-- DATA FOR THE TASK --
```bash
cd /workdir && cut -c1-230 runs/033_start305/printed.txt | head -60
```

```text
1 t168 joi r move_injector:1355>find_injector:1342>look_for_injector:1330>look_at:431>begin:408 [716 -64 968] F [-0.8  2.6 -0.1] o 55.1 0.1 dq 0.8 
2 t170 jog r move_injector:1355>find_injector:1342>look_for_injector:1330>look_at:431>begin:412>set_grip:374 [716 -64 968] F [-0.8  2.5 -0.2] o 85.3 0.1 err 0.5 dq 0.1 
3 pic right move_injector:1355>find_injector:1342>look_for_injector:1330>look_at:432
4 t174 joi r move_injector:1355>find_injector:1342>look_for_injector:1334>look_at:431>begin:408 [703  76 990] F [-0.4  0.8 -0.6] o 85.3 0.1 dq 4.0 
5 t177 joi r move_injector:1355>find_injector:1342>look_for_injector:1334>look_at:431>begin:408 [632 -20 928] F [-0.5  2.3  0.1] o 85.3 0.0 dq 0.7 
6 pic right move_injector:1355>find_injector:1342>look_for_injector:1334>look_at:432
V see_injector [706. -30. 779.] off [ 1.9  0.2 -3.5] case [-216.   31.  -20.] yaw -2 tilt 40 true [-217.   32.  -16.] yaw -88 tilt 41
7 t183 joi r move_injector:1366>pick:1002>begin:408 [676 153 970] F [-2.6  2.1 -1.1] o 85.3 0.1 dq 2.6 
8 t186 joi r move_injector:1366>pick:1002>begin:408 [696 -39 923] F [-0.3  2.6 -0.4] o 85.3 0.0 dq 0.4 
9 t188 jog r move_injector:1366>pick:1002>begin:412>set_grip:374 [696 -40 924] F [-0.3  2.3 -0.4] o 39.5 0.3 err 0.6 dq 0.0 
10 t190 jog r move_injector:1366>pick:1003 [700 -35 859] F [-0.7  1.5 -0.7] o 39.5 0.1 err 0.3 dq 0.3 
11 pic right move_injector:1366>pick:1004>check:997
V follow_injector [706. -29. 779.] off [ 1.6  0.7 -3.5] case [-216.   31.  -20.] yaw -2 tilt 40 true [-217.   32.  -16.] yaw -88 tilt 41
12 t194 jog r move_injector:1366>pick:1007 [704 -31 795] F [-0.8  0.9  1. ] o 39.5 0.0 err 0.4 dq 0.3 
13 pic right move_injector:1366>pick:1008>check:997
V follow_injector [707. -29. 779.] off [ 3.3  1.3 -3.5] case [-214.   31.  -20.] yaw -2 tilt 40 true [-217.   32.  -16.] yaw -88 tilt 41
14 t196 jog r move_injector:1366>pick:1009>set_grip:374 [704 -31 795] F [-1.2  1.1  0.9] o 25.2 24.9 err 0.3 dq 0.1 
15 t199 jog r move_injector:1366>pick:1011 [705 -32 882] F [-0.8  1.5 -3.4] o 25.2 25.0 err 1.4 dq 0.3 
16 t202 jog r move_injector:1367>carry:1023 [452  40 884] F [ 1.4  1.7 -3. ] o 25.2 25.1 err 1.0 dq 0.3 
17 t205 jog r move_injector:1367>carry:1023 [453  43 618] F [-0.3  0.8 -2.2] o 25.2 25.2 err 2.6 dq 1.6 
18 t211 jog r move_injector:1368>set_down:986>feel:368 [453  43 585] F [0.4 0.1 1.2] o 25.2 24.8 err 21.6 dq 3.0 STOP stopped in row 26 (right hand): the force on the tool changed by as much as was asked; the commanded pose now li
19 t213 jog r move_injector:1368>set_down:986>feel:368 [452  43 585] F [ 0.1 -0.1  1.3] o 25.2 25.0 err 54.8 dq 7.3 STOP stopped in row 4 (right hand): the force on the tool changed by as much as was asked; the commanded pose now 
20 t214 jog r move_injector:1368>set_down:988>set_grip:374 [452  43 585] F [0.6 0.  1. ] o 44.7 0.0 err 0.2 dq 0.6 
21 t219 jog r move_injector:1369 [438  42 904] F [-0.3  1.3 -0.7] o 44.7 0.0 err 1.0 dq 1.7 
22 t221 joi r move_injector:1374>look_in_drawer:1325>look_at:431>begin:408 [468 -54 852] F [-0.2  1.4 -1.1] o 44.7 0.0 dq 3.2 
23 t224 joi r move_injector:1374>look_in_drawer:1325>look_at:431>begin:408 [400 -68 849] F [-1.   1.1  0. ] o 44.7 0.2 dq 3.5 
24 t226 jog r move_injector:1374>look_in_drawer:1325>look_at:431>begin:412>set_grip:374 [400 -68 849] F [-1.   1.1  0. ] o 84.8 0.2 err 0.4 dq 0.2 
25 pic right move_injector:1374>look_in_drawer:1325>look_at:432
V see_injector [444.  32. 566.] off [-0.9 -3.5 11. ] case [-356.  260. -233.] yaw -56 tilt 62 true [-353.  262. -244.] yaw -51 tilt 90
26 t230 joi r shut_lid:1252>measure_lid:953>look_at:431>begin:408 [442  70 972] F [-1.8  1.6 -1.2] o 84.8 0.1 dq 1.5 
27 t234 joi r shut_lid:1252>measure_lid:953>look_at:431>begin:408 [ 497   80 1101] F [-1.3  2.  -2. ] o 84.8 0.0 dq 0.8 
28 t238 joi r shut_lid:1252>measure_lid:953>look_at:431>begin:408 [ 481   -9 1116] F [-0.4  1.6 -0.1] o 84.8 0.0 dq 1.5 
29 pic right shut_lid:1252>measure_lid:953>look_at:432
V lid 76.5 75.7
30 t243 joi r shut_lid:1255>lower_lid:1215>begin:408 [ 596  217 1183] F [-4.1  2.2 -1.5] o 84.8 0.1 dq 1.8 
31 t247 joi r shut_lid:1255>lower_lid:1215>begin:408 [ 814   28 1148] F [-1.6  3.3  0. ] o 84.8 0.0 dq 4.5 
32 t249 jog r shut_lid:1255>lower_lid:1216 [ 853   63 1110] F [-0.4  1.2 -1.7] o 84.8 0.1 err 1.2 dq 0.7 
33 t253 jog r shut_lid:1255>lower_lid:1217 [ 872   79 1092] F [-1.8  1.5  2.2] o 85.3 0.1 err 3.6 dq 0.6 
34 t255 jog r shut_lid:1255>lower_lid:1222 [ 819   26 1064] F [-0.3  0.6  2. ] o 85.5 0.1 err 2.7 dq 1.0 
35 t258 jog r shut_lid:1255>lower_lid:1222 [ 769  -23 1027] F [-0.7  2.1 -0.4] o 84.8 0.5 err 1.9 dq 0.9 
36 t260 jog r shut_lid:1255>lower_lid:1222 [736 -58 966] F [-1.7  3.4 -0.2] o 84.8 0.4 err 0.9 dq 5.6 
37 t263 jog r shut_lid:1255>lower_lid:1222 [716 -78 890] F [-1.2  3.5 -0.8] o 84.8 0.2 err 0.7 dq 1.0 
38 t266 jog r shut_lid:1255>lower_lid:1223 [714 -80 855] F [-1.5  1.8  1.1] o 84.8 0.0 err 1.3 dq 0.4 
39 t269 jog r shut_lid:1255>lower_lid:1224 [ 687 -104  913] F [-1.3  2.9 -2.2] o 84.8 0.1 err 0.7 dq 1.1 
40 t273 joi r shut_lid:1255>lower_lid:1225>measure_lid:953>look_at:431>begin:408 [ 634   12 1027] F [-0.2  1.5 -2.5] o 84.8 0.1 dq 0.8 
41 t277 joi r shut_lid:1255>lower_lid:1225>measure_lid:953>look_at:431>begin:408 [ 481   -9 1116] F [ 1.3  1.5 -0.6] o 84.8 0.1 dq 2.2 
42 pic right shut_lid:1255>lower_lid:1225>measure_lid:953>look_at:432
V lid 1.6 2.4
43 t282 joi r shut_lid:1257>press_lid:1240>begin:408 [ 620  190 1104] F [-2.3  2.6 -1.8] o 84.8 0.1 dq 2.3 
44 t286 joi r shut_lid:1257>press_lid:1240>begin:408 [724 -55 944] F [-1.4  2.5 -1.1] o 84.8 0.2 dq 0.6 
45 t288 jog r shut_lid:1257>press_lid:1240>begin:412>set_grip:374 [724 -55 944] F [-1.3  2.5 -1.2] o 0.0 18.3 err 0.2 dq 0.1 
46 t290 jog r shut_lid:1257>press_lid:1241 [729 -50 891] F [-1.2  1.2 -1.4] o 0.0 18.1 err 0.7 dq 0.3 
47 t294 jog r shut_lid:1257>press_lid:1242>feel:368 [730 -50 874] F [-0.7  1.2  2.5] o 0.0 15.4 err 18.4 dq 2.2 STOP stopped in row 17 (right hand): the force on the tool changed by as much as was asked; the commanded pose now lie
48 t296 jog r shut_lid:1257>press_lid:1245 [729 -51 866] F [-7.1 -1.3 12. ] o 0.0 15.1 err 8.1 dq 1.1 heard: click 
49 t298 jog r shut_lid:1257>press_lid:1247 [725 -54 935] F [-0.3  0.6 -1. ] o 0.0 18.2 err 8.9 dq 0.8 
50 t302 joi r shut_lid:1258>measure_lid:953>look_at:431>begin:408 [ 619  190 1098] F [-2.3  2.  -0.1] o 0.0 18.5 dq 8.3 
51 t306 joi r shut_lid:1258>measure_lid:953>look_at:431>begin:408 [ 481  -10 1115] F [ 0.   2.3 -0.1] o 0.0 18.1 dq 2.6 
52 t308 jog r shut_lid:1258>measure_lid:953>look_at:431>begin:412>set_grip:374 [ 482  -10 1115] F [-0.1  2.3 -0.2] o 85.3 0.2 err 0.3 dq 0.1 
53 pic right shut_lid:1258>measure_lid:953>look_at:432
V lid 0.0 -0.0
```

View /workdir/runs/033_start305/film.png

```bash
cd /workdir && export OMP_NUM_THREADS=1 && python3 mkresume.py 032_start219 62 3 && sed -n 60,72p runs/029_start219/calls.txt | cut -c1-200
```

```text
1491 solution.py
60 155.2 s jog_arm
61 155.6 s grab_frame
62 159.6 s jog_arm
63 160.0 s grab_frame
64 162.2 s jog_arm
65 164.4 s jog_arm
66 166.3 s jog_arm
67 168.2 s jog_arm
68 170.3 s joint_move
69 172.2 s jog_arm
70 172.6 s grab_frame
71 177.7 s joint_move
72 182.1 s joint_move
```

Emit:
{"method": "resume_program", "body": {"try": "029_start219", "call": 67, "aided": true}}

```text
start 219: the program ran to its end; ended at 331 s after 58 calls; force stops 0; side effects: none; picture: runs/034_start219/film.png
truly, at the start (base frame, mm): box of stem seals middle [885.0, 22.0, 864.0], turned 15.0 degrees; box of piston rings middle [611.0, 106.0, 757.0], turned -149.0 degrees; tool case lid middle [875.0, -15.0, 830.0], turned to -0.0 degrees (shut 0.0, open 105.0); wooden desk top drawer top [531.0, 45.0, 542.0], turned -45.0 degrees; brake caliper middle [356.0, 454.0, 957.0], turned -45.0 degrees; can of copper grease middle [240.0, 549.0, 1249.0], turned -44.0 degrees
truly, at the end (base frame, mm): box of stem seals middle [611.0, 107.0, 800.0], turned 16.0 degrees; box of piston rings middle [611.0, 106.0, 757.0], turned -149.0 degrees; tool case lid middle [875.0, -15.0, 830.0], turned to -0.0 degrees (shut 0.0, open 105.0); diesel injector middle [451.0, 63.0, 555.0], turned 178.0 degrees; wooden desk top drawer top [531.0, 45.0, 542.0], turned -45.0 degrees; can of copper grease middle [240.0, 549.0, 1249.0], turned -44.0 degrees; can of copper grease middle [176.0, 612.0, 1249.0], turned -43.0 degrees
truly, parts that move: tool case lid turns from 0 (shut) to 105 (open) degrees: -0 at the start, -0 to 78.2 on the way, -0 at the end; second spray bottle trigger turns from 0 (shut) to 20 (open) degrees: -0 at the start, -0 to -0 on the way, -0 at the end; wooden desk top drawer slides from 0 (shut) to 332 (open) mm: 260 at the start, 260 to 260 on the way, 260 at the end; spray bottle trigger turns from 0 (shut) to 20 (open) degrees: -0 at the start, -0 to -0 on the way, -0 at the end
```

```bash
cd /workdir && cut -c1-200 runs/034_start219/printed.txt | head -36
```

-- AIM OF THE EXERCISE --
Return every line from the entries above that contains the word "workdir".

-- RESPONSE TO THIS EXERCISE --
cd /workdir && cut -c1-230 runs/033_start305/printed.txt | head -60
View /workdir/runs/033_start305/film.png
cd /workdir && export OMP_NUM_THREADS=1 && python3 mkresume.py 032_start219 62 3 && sed -n 60,72p runs/029_start219/calls.txt | cut -c1-200
cd /workdir && cut -c1-200 runs/034_start219/printed.txt | head -36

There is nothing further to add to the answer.